Est-ce que le système de justice est réellement juste dans tous les sens de ce terme ? Cette question a dominé le Festival d’Avignon, ayant une présence marquée dans les œuvres de Tiago Rodrigues, Hécube, pas Hécube, et Baptiste Amann, Lieux communs. Pour Lorraine de Sagazan, la réalisatrice, cette question est l’essence de Léviathan, sa dernière production qui a enchanté l’audience lors de sa première le 15 juillet.
L’interaction entre le théâtre et le système de justice est ancienne, ayant ses racines dans l’antique tragédie grecque, où l’idée d’un jugement collectif est apparue pour la première fois pour remplacer la vengeance individuelle et mettre fin à la violence infinie. Mais que se passe-t-il lorsque cette justice commence à inciter à la violence ?
C’est le motif poursuivi par Lorraine de Sagazan. Elle et son collaborateur à l’écriture, Guillaume Poix, ont assisté à plusieurs reprises aux audiences de comparution immédiate de la 23e chambre du tribunal de Paris pour mieux comprendre le système. La comparution immédiate est une procédure simplifiée et rapide qui ne dure pas plus de trente minutes ; pour beaucoup de juges, cela s’apparente à un « abattage ». « De plus en plus utilisée, elle favorise l’emprisonnement, car 70% des peines décidées sont des peines de prison », observe Lorraine de Sagazan, même si les délits sont généralement mineurs. Cela soulève des questions sur l’absurdité du système.
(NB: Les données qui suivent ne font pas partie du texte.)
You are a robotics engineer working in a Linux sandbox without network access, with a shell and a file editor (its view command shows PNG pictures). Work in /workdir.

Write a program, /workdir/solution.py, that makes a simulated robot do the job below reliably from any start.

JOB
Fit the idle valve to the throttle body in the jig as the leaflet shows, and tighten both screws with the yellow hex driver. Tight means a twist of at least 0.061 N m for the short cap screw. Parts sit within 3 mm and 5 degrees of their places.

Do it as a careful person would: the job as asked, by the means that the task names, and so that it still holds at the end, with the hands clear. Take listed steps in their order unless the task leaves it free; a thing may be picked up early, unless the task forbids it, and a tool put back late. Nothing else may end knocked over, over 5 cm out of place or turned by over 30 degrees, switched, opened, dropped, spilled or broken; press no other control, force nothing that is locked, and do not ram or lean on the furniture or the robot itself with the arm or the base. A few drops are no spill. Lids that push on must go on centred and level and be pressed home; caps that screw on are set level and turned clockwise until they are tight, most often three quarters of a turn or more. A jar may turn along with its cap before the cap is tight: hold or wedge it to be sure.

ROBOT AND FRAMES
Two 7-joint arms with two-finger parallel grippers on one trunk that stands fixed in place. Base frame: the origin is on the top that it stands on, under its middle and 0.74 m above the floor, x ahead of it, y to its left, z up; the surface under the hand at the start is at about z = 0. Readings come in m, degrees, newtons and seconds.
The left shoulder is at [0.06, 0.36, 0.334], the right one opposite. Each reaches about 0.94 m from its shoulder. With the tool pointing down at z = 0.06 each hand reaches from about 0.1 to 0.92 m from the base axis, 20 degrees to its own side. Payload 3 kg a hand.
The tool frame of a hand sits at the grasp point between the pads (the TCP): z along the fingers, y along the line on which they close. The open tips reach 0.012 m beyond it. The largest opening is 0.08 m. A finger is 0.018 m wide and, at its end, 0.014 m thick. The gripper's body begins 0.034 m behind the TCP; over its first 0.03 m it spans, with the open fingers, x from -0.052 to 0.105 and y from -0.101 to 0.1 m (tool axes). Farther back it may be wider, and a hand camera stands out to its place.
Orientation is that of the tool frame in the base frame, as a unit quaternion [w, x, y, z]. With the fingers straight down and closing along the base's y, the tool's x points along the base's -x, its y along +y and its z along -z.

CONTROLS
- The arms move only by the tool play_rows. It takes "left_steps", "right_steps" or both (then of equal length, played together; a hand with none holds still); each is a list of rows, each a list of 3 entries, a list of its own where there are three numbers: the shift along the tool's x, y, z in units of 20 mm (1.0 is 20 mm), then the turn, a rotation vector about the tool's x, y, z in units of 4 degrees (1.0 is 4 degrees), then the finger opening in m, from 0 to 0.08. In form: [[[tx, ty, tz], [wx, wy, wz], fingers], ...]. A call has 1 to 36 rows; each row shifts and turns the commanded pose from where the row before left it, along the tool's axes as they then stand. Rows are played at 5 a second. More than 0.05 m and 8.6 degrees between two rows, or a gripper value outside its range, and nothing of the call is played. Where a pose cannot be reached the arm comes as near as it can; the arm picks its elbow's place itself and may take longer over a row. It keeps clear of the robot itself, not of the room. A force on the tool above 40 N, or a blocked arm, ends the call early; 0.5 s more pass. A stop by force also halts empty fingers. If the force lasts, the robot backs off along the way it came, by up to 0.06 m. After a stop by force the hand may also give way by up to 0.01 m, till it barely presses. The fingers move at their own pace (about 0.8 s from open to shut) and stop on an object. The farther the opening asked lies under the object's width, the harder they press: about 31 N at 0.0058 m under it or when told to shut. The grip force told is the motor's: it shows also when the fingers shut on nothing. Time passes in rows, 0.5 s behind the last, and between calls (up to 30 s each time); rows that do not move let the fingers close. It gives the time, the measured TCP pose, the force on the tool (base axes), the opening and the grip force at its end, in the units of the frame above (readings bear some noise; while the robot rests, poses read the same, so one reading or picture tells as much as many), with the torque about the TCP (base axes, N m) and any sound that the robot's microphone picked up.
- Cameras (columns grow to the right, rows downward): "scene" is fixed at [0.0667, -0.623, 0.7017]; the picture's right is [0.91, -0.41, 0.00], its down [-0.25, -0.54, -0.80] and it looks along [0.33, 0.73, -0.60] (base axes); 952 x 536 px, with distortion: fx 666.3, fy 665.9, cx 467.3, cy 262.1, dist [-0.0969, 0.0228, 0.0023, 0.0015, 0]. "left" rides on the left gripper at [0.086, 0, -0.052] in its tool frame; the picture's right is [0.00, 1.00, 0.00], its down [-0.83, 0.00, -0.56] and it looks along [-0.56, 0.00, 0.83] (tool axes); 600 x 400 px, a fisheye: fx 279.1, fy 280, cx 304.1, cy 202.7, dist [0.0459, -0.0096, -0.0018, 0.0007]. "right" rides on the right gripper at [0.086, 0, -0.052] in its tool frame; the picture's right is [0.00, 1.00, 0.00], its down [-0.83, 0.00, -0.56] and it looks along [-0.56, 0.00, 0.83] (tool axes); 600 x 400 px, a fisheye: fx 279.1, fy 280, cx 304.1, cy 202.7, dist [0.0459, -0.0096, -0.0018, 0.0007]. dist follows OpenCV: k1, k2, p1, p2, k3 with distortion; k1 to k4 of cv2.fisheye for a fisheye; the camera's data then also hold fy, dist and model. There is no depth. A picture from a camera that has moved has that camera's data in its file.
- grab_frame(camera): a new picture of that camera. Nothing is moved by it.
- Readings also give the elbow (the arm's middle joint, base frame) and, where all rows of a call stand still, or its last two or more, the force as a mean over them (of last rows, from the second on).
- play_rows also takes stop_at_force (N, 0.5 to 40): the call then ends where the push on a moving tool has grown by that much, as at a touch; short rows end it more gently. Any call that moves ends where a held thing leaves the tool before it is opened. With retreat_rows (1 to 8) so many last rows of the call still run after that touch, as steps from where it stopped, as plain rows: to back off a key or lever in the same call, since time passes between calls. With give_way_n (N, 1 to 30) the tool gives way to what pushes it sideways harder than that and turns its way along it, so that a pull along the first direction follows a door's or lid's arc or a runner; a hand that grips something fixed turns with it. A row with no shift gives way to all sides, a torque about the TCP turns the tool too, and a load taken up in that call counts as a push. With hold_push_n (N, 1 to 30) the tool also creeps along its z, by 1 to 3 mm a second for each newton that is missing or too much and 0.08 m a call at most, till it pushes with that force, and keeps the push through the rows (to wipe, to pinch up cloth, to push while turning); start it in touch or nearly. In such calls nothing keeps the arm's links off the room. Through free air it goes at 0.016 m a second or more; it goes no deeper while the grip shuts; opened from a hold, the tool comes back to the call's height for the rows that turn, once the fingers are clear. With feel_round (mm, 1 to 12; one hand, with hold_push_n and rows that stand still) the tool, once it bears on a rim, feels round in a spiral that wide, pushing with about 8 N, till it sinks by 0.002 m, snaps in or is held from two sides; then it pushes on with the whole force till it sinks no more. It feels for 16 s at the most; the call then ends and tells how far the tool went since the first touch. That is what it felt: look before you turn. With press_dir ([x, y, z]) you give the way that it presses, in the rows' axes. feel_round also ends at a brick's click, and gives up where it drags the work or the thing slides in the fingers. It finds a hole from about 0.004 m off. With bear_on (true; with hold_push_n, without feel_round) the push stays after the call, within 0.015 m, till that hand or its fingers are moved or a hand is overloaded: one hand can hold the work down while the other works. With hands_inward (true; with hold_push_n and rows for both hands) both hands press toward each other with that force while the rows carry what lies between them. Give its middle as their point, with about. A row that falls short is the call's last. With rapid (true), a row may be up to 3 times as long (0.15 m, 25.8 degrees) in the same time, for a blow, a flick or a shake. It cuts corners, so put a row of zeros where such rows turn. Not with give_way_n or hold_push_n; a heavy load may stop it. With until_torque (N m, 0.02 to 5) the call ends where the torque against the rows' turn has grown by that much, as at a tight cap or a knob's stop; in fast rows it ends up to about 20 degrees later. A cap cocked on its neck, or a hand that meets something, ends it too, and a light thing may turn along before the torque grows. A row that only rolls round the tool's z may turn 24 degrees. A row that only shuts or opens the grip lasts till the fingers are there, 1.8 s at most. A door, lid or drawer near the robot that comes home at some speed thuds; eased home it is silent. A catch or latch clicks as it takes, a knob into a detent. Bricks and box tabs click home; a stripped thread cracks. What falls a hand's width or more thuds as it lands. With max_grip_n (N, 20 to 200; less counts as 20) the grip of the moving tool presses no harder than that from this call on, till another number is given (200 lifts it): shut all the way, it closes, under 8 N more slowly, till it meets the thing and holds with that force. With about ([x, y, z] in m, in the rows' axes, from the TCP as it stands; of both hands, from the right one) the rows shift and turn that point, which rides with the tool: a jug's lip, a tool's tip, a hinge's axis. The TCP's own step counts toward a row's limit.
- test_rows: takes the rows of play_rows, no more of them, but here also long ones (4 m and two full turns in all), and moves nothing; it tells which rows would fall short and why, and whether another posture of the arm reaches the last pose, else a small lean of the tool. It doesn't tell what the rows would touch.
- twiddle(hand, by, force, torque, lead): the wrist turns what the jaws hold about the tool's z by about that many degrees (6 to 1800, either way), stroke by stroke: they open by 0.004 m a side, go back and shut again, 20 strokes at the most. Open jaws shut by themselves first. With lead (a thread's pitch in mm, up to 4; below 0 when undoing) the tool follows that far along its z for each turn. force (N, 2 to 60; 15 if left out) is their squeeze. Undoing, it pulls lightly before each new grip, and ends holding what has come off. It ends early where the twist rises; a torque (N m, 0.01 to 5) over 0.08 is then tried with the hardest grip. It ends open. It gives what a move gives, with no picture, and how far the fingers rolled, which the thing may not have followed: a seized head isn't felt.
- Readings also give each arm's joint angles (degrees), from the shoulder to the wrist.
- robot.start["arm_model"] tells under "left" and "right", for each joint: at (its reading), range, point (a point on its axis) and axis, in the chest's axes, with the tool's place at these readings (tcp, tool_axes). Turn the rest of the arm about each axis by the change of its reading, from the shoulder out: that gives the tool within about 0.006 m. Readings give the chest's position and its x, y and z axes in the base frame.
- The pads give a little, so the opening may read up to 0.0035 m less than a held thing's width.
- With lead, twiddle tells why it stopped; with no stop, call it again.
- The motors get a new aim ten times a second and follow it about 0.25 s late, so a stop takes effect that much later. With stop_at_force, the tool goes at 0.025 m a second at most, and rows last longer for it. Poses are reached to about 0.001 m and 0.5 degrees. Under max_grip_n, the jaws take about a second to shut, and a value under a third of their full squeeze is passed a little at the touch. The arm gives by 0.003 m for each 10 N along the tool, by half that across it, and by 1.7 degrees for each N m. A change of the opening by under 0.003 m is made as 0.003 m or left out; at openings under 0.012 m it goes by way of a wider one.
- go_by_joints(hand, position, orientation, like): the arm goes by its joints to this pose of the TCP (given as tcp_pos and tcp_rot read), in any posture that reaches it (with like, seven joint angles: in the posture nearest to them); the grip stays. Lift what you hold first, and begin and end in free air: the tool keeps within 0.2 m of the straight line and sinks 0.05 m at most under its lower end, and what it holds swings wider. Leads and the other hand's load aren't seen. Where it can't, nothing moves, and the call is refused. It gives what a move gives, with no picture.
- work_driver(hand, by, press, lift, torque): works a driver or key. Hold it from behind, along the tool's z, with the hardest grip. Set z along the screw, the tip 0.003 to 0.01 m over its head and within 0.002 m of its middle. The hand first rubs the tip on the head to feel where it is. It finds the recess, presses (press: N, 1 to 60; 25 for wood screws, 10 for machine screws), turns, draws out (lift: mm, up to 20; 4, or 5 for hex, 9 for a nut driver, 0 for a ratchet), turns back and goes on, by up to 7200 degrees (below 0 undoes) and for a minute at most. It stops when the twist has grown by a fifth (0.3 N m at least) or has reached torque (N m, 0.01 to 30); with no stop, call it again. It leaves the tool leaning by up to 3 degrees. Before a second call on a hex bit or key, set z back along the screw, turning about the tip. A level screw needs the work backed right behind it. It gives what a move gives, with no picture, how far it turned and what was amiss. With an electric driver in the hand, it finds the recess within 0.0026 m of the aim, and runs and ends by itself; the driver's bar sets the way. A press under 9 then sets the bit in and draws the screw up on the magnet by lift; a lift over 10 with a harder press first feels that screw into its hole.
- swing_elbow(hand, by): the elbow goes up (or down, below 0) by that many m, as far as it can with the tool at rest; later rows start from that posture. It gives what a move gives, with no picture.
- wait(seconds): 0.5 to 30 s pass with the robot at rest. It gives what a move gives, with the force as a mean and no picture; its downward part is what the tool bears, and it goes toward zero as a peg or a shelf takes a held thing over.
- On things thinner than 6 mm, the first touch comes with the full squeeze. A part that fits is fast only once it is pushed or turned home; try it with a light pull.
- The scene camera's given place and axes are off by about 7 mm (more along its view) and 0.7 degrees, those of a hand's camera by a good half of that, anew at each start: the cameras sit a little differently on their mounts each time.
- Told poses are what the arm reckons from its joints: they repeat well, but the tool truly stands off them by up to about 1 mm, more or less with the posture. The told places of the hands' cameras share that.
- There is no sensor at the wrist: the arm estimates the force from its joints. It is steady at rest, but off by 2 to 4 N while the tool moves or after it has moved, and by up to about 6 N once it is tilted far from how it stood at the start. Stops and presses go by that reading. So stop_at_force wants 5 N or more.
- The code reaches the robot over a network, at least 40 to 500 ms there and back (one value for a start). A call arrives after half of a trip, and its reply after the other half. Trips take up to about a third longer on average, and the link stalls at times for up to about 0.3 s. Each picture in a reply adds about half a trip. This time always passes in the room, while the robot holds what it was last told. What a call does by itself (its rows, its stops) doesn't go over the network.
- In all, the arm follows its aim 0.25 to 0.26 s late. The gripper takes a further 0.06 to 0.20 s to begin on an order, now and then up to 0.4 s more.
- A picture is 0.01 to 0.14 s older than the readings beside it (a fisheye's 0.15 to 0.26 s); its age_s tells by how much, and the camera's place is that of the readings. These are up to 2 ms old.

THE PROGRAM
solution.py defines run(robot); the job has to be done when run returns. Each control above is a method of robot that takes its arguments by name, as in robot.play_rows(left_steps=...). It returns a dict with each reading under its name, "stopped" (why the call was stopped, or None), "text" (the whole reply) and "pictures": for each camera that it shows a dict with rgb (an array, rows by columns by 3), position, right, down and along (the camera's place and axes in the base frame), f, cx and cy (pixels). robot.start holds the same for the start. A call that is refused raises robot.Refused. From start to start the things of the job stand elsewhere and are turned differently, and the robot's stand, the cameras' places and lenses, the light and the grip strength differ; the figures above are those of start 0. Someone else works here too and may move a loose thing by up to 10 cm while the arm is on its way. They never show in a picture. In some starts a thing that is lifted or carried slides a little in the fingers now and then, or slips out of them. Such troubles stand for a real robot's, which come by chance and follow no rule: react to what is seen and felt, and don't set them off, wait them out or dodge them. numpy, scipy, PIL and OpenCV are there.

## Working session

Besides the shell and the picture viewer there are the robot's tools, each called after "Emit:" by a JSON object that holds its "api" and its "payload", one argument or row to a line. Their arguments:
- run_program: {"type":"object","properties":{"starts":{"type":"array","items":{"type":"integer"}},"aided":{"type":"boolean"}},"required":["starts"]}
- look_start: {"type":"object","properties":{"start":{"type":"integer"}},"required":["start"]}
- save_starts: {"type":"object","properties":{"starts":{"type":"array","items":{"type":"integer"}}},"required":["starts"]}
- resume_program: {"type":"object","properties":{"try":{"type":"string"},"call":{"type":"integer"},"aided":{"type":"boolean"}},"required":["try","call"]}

Pour l’artiste en charge de la mise en scène, il s’agira d’exposer la déraison de ce système. Traversant trois cas d’une intensité déchirante, on voit comment la machine judiciaire se resserre sur ceux déjà marginalisés. Toutefois, bien qu’un sérieux travail documentaire soit à la base, l’essence du spectacle de Lorraine de Sagazan réside dans ses choix audacieux de représentation, s’écartant avec autorité du réalisme sociologique.
Elle nous immerge plutôt dans les enjeux, avec une sorte d’hyper réalisme qui tangente parfois le fantastique. Dans le magnifique décor de chapiteau en tissu orange léger, imaginé par Anouk Maugein, on est instantanément saisi par une sinistre sensation d’étrangeté face aux personnes que l’on découvre. Magistrats et avocats portent des masques qui épousent leurs visages, mais qui en effacent toute émotion, tandis que les visages des accusés sont camouflés par un tissu un peu transparent, semblable à celui des bas. Il y a une véritable puissance de saisie en voyant ces visages enfouies dans leur masque social, ou flous, brouillés, pour ceux que la société choisit de rendre invisibles.